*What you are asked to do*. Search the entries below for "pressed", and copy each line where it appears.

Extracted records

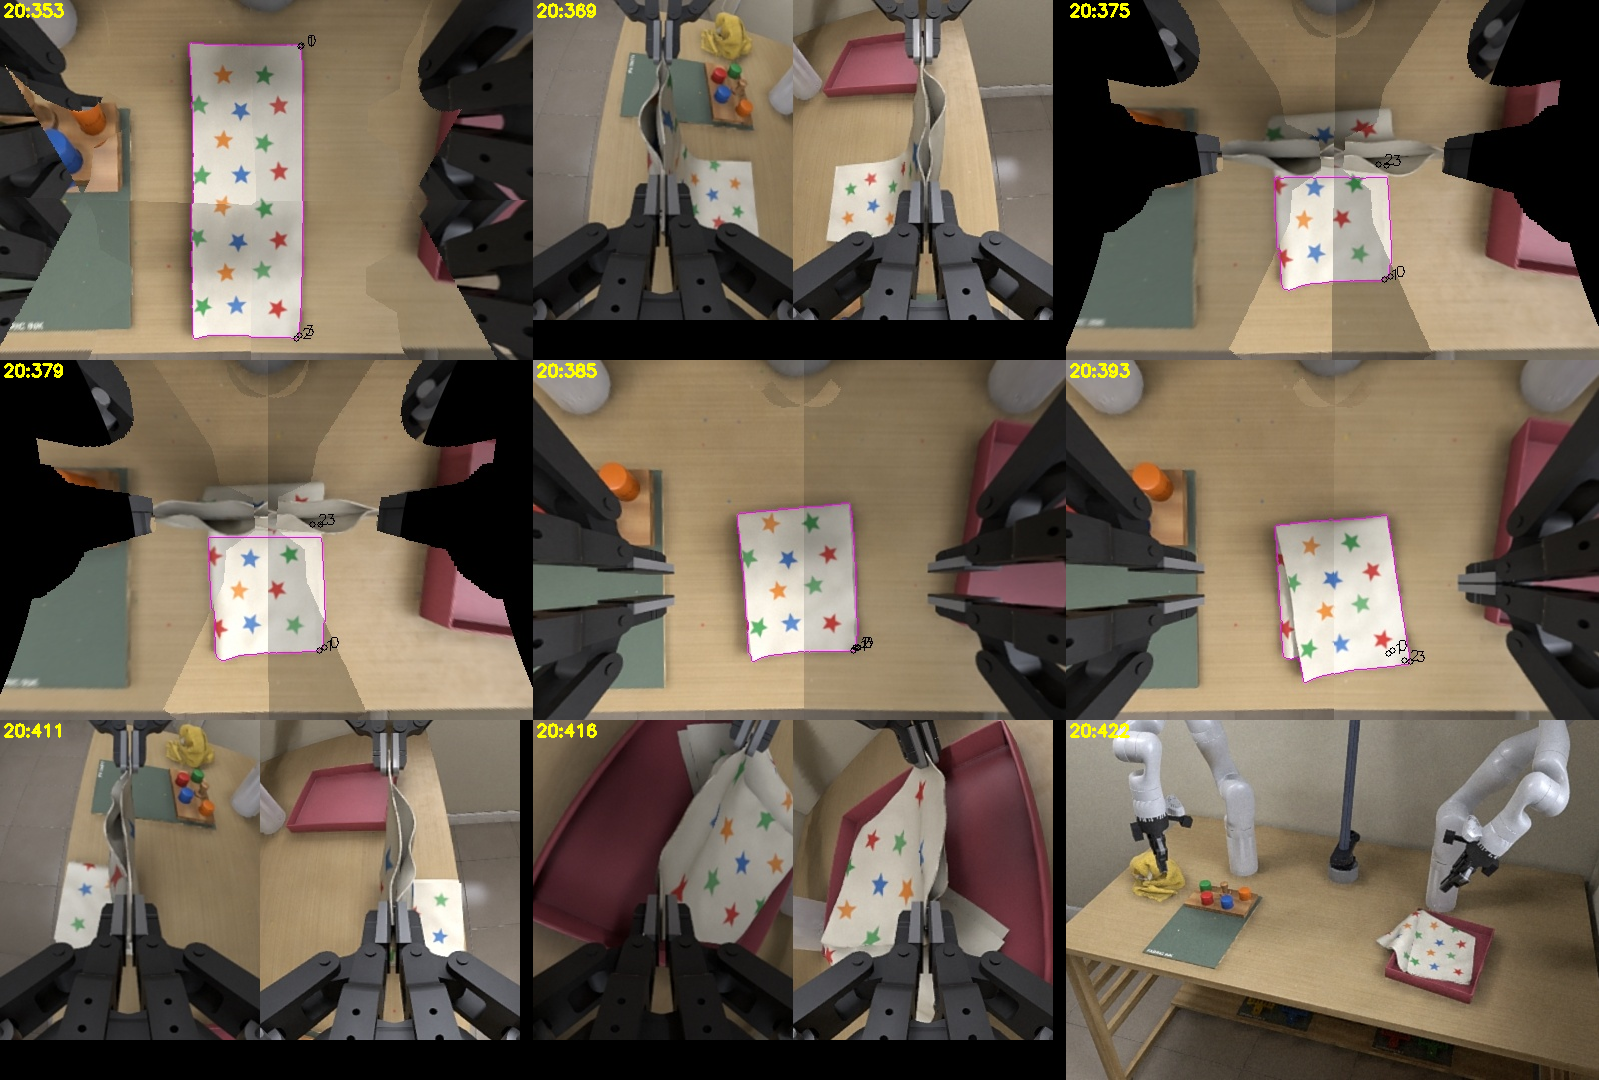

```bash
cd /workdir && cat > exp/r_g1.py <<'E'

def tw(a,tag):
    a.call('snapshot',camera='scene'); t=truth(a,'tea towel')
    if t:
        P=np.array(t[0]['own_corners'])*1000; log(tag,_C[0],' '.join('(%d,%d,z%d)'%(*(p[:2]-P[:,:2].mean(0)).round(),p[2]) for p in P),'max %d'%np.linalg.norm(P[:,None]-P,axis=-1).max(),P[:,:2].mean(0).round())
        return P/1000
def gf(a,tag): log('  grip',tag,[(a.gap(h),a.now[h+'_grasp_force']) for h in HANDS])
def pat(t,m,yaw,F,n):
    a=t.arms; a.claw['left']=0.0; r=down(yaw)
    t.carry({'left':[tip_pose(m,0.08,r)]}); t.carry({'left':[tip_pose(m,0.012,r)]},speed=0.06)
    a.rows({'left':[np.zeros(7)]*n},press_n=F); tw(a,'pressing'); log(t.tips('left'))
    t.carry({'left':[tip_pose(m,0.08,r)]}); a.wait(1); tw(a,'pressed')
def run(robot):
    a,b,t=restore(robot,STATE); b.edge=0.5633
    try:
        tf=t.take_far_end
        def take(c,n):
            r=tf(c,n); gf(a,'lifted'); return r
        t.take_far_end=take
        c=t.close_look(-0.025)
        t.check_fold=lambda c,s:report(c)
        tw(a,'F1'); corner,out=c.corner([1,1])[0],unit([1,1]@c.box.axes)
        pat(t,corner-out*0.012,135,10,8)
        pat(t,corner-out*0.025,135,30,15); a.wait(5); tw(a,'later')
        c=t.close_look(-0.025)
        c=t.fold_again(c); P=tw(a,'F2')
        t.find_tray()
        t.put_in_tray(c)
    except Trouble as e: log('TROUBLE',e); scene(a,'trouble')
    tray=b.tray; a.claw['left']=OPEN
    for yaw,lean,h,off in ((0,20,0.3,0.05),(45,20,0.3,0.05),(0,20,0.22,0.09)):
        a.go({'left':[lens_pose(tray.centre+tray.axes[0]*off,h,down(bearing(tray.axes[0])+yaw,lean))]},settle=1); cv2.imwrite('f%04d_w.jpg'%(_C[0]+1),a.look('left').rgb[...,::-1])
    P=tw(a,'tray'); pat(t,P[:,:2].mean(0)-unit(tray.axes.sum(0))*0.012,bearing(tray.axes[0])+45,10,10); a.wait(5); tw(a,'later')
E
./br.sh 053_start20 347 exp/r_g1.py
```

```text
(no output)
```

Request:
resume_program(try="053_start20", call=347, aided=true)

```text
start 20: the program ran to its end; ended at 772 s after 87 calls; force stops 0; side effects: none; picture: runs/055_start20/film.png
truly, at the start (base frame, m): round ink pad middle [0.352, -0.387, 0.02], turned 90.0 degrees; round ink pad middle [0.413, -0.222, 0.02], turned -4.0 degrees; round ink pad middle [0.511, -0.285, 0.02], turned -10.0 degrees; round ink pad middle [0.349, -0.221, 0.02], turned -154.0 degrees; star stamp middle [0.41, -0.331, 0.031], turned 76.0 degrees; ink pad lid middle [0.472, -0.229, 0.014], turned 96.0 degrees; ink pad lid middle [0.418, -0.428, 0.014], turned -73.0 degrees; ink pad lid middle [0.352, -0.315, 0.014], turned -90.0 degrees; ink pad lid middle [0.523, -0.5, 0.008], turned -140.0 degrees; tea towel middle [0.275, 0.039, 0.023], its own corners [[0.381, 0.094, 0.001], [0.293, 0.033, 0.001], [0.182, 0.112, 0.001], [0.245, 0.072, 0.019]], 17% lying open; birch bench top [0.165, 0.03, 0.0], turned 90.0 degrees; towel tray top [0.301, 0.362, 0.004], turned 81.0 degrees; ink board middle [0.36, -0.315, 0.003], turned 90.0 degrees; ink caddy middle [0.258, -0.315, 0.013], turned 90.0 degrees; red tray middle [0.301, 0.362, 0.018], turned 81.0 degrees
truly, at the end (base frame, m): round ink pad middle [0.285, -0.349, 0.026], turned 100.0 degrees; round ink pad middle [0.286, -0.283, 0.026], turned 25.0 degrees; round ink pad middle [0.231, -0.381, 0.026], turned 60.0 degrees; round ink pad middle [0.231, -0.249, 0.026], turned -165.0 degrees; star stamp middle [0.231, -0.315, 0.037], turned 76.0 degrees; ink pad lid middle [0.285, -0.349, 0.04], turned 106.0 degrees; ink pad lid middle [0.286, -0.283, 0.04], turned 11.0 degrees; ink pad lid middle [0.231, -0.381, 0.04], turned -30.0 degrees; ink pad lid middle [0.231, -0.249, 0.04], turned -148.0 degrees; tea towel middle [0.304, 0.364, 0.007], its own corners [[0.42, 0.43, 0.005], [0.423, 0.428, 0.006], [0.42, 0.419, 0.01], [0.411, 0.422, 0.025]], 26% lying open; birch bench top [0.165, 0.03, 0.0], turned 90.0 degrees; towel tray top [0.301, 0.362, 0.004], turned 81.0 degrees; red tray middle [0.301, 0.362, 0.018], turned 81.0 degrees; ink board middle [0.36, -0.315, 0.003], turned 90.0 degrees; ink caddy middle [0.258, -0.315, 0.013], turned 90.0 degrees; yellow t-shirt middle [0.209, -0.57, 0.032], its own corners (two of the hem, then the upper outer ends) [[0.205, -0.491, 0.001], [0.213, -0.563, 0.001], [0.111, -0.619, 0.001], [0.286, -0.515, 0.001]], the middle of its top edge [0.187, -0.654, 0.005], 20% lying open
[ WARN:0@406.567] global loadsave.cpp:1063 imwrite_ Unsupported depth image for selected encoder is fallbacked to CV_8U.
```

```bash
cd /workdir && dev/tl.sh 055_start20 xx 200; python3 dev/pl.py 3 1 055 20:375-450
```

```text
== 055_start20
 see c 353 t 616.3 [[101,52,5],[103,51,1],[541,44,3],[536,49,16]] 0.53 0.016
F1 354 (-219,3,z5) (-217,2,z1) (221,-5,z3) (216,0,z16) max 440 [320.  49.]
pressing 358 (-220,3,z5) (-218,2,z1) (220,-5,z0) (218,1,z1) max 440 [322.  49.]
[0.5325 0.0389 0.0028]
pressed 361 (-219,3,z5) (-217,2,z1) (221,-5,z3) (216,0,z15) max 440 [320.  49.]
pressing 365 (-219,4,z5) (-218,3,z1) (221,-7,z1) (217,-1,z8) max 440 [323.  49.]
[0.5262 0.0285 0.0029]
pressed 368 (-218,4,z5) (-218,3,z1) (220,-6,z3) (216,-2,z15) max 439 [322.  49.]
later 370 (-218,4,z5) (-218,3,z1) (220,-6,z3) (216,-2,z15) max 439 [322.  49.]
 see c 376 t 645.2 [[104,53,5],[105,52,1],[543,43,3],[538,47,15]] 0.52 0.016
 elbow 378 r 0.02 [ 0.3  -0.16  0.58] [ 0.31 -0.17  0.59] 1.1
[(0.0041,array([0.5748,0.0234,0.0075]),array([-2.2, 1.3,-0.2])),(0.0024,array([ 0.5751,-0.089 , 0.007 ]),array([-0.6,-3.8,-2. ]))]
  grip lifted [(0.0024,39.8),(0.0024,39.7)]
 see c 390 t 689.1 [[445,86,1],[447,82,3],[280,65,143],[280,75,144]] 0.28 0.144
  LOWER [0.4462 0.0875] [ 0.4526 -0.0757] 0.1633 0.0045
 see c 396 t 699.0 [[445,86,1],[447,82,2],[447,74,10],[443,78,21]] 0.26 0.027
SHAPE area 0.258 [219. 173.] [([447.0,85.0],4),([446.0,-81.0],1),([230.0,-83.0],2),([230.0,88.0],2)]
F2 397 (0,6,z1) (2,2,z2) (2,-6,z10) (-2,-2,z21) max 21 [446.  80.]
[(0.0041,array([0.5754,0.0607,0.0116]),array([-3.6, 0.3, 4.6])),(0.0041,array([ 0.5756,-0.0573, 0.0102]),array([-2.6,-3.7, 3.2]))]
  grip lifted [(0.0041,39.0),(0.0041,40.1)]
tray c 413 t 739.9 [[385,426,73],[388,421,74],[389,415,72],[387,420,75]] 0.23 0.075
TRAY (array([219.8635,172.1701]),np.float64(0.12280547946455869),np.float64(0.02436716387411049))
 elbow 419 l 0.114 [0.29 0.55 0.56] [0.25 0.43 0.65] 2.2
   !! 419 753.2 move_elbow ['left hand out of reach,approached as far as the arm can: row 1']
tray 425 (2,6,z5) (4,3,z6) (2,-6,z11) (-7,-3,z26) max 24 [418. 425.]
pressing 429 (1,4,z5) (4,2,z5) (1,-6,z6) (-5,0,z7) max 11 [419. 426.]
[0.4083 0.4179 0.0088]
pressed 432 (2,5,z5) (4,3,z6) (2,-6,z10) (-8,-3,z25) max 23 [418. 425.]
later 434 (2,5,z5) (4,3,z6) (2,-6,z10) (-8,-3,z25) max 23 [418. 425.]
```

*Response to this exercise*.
    t.carry({'left':[tip_pose(m,0.08,r)]}); a.wait(1); tw(a,'pressed')
pressed 361 (-219,3,z5) (-217,2,z1) (221,-5,z3) (216,0,z15) max 440 [320.  49.]
pressed 368 (-218,4,z5) (-218,3,z1) (220,-6,z3) (216,-2,z15) max 439 [322.  49.]
pressed 432 (2,5,z5) (4,3,z6) (2,-6,z10) (-8,-3,z25) max 23 [418. 425.]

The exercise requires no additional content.